最先端研究を訪ねて
【機能物性化学】
鏡像異性体
鏡像異性体の研究を通じてアルツハイマー病の神経変性の早期診断に挑む
佐藤久子先生
愛媛大学
理学部 化学コース(理工研究科 環境機能科学専攻)
◆着想のきっかけは何ですか
分子の形が鏡に映したように左右対称で、その鏡像を重ね合わすことができないものを鏡像異性体といいます。とても不思議な分子の形ですが、DNAやたんぱく質には、このような鏡像異性体が数多く存在します。
しかもそれらが集合して作る構造は、生命の機能を発揮するために不可欠な要素です。高分子や分子集合体に見られる鏡像異性体が、どのような働きによって現れるのか、開発中の測定技術を使って明らかにしたいと思ったのが、着想のきっかけです。
◆どのように成果が生まれましたか
まず、人工的に合成した小さな分子を用いて、より分子量の大きい高次構造を詳しく調べるための、新しい測定手法を開発しました。その測定手法を用いて、小さい分子から、これらが集合した大きな分子に変化する過程を追跡することに成功しました。
鏡像異性体が大きな分子へと構造の変異が起きると、それは、生命活動の異常性を示すシグナルとして働き、アルツハイマー病における神経変性など疾病の重要な兆候となることを明らかにしました。
◆その研究が進むと何が良いのでしょうか
研究している測定技術を進めて、これらの生命活動の異常性を引き起こす、鏡像異性体の分子の変化・変異を解明したいと思っています。アルツハイマー病がなぜ起こるのか、原因の解明を行い、脳神経系統が侵され神経変性を起こしてしまう疾患部位の特定や、早期診断に使えることを目指しています。
科学の進展を通して、環境問題に寄与したいと思っています。
高校生の時に、シュレディンガー方程式が記載された1枚の英語のプリントを高校の先生が配布されました。その時から、“化学”に対する認識が変わりました。それまでは受験勉強のひとつとして、紙の上の記号として物質を認識しておりました。物質が分子、原子からできており、そして、その働きが電子に拠っていることを意識していない自分に気づきました。
高校では、定性的な記述である分子論、分子結合理論が、シュレディンガー方程式を基にした量子理論によって記述できることを知りました。しかも、化学現象を理解するための理論研究が、今現在も続けられていることに感動しました。福井謙一先生がフロンティア軌道理論でノーベル化学賞を取られる以前の話です。

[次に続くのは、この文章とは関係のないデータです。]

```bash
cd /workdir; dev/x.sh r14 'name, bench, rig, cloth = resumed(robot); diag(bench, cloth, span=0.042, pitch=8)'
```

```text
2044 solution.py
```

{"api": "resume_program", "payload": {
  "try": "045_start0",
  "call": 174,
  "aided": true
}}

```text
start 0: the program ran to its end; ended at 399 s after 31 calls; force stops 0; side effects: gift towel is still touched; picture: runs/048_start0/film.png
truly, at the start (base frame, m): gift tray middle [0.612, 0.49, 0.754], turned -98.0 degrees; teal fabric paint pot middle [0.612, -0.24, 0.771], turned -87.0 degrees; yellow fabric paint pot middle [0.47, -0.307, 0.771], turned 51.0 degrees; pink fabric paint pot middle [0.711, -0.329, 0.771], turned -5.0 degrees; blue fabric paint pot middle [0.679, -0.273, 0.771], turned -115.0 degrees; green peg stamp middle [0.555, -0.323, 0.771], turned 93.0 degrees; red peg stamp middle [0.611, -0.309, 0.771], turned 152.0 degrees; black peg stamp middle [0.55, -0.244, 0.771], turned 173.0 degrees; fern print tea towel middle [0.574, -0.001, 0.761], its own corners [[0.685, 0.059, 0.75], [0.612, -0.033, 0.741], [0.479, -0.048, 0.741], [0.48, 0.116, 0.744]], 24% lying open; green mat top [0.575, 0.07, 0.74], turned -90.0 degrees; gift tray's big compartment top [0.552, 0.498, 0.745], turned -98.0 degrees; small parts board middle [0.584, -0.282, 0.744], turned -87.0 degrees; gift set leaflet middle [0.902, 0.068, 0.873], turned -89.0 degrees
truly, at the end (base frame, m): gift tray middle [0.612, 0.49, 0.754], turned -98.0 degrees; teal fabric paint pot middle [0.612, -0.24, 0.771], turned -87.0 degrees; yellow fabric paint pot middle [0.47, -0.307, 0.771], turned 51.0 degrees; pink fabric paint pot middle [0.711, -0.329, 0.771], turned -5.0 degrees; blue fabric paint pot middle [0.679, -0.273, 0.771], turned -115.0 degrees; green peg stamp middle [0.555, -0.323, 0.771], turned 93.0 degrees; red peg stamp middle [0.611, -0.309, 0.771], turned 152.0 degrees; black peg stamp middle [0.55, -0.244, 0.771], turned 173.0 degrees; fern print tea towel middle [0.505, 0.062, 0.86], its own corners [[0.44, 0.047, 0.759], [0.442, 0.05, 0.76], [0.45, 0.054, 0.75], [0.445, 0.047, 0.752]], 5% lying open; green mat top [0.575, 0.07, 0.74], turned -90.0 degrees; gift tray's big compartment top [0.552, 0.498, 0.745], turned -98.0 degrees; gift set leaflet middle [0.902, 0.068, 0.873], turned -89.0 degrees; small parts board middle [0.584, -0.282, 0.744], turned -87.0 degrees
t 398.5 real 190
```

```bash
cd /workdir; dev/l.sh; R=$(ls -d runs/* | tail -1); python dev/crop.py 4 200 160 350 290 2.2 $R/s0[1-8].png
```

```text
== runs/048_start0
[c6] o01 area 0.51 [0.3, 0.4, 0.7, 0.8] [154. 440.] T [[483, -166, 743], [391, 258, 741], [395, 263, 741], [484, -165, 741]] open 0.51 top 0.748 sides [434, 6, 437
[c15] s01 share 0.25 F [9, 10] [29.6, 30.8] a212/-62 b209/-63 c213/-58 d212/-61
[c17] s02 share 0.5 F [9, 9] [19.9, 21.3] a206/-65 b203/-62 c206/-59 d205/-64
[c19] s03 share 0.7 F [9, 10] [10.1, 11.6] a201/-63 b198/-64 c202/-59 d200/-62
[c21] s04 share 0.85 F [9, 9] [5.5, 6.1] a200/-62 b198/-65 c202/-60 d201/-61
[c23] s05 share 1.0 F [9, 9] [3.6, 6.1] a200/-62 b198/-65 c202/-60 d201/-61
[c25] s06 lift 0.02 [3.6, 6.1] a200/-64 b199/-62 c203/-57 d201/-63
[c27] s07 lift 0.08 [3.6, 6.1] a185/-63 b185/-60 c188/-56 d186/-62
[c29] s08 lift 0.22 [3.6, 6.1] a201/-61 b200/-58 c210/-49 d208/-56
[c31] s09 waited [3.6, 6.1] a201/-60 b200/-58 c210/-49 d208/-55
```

環境に優しく入手が容易な、非常に小さな粘土鉱物ナノシートを用いて、ユニークな分子認識機構に関する研究を行っています。また、粘土鉱物と発光性の金属錯体との無機・有機ハイブリッド材料を用いての酸素センシング膜の研究、粘土複合膜を効率の良い有望エネルギーの1つとして捉え人工光合成を作る研究などを行っています。
◆主な業種
・精密機器分野
◆主な職種
・研究職
◆学んだことはどう生きる?
新しいキラリティを測定する装置開発や、新規材料開発などを行っています。
未知なるものばかりで自然は汲みつくせないので、どんな小さなことでも自分で見つけたことの喜びを知ってほしいです。
化学の基礎 分子論的アプローチ
平尾公彦、加藤重樹(講談社サイエンティフィク)
大学の理工系学部初年度向け、基礎化学の教科書だが、著者たちの化学(科学)の進歩に対する哲学が分かる本。図版が多く、原子の構造、分子の構造、分子の運動、物質の熱的性質と、順序立てて現代化学の理論が解説されている。